No findings of significance were identified.

RADIATION SAFETY

Cornerstone: Occupational Radiation Safety

2OS1 Access Control to Radiologically Significant Areas (71121.01)

.1 Plant Walkdowns/Boundary Verifications and Radiation Work Permit Reviews

a. Inspection Scope

The inspectors identified recently completed and ongoing work performed within high and locked high radiation areas of the plant and other potentially exposure significant work activities and selectively reviewed radiation work permit (RWP) packages and radiation surveys for these areas. The inspectors evaluated the radiological controls to determine if these controls, including postings and access control barriers, were adequate.

The inspectors walked down radiologically significant area boundaries and other radiological areas in the auxiliary building and the Unit 1 containment building to determine if the prescribed radiological access controls were in place, that licensee postings were complete and accurate, and that physical barricades/barriers were adequate. During the walkdowns, the inspectors physically challenged locked gates/doors to verify that high radiation area and locked high radiation area (LHRA)access was controlled in compliance with the licensees TS and the requirements of 10 CFR 20.1601, and were consistent with Regulatory Guide 8.38, Control of Access to High and Very High Radiation Areas in Nuclear Power Plants.

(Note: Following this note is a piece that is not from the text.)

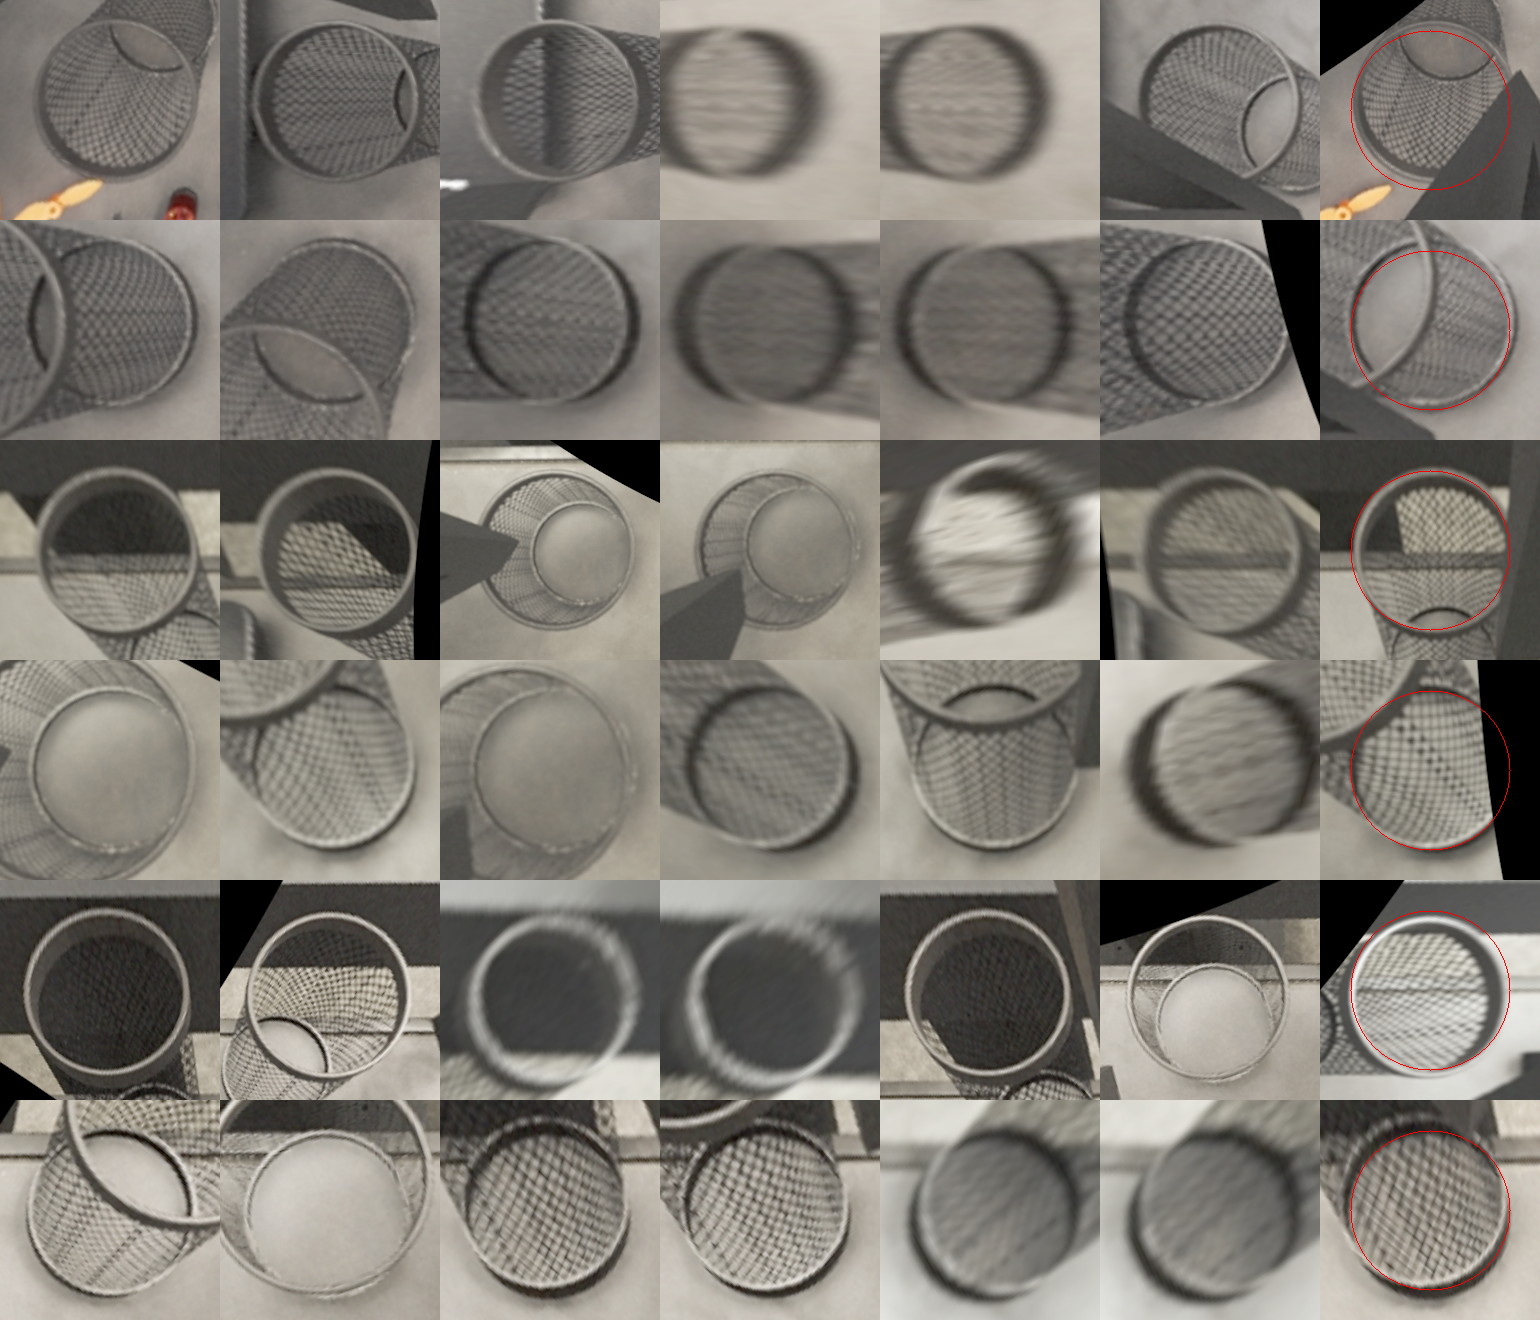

The inspectors reviewed RWP work packages for selected radiologically significant activities that were recently completed or were ongoing during the Unit 1 refueling outage to determine if barrier integrity and engineering controls performance (for example, filtered ventilation system operation) were adequate and to determine if there was a potential for individual worker internal exposures of greater than 50 millirem committed effective dose equivalent.

The inspectors reviewed the licensees physical and programmatic controls for highly activated and/or contaminated materials (non-fuel) that could be stored within the spent fuel pool. Specifically, applicable radiation protection (RP) procedures were reviewed, RP staff were interviewed, and a walkdown of the refuel floor was conducted. Although highly activated/contaminated materials were not stored in the spent fuel pool in a manner that readily allowed their inadvertent movement, the radiological controls for the storage of such materials was discussed with RP staff to ensure adequate barriers would be established should the licensee change its practices.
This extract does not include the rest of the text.